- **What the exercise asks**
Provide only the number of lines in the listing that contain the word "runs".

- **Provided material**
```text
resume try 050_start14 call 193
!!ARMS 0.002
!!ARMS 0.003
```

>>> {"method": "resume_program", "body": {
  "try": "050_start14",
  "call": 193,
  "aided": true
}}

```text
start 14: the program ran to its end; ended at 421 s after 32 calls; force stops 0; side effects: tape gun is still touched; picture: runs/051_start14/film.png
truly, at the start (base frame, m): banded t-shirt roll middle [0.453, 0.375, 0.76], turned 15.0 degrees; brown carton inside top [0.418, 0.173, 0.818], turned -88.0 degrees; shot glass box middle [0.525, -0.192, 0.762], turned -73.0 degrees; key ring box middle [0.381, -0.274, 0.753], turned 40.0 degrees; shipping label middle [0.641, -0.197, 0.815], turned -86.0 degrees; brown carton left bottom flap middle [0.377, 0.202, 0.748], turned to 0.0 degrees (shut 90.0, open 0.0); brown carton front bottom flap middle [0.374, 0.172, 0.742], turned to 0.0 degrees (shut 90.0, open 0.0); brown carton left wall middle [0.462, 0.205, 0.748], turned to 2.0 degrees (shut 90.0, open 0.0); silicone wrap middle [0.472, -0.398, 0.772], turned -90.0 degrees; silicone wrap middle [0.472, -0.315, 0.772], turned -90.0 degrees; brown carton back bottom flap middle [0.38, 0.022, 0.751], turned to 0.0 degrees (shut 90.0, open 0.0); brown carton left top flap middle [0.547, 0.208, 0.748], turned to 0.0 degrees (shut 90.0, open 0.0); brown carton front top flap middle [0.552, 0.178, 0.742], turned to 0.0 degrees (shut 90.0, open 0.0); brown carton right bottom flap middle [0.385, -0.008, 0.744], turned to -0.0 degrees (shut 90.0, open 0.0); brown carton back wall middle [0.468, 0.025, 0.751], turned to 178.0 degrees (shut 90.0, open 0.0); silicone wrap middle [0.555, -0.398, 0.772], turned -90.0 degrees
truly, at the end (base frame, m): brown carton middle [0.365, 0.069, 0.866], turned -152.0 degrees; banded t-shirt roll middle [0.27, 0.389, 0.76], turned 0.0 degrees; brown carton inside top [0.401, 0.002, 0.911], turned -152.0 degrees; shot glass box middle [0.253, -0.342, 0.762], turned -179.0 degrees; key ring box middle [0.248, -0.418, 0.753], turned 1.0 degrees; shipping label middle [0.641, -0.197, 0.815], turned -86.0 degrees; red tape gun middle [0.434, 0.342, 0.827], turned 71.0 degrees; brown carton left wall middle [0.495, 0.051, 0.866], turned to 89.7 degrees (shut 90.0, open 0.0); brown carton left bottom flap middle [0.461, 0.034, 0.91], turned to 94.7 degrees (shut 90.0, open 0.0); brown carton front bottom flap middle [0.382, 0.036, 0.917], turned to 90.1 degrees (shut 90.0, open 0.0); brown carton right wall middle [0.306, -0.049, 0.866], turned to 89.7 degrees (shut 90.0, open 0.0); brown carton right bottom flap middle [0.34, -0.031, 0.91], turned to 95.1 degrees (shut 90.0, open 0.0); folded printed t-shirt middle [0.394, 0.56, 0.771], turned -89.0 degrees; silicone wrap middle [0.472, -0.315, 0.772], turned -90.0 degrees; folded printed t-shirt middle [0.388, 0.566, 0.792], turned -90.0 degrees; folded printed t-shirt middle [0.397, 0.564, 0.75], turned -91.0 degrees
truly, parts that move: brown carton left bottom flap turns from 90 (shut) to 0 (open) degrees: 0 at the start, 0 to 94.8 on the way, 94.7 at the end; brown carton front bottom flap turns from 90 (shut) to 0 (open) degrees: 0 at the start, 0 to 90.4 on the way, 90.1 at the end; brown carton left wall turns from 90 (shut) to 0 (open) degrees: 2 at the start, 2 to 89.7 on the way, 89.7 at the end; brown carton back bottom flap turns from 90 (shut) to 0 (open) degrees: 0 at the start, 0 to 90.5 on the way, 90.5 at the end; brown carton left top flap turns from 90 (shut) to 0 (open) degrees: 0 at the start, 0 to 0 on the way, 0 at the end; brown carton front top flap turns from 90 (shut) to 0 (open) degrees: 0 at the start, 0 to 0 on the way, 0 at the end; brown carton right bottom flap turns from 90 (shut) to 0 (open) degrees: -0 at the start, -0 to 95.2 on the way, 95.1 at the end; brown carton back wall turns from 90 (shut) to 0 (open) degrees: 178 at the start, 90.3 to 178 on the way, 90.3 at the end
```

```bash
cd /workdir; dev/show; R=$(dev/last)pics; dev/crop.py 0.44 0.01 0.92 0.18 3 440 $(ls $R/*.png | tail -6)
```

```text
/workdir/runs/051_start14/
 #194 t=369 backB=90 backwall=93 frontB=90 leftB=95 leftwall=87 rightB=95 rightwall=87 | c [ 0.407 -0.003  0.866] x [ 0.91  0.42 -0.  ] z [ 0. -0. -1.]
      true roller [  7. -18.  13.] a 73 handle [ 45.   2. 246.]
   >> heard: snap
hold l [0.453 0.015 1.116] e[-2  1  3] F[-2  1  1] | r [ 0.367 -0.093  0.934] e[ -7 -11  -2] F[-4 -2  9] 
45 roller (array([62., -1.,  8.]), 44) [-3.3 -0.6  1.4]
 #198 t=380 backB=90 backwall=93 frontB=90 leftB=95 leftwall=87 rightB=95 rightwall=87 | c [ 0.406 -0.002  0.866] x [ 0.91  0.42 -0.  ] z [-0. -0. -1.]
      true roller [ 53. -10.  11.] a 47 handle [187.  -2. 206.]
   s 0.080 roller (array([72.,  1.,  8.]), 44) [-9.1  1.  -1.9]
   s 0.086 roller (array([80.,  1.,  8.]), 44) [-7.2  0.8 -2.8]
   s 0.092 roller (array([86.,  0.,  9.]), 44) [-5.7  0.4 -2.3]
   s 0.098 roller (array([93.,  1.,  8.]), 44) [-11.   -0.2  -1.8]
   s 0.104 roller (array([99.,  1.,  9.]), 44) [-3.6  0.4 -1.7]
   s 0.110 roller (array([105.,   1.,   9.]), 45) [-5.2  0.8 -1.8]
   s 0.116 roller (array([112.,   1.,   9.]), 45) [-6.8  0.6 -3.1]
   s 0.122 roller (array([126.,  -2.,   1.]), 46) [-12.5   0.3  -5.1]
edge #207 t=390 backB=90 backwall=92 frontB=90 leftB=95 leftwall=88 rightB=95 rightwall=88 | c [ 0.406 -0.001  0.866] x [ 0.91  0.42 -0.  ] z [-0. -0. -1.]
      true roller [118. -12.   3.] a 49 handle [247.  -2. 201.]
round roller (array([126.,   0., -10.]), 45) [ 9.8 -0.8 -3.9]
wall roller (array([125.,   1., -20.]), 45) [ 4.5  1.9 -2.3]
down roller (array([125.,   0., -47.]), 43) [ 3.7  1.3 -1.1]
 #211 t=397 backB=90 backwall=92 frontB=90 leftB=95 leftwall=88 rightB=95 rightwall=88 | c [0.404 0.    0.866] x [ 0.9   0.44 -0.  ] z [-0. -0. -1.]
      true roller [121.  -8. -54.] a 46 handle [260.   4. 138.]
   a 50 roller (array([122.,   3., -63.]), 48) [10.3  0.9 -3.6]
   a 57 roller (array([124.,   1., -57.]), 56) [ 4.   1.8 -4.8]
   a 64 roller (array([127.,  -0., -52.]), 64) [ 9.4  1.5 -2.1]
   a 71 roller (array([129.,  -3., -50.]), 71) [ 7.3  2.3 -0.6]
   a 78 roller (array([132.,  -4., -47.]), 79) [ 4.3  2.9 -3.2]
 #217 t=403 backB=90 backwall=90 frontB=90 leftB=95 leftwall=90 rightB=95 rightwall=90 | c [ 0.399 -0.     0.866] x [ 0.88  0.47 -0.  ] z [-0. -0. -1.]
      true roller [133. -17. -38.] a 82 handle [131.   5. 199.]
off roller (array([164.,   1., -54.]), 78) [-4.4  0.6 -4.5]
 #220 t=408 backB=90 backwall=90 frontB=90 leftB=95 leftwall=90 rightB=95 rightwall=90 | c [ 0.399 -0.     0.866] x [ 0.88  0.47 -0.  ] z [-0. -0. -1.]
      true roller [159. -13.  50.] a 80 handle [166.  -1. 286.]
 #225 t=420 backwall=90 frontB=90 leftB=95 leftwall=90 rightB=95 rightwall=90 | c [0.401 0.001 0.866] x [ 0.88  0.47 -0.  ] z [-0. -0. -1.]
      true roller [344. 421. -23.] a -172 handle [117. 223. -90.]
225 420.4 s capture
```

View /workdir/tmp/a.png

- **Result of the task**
2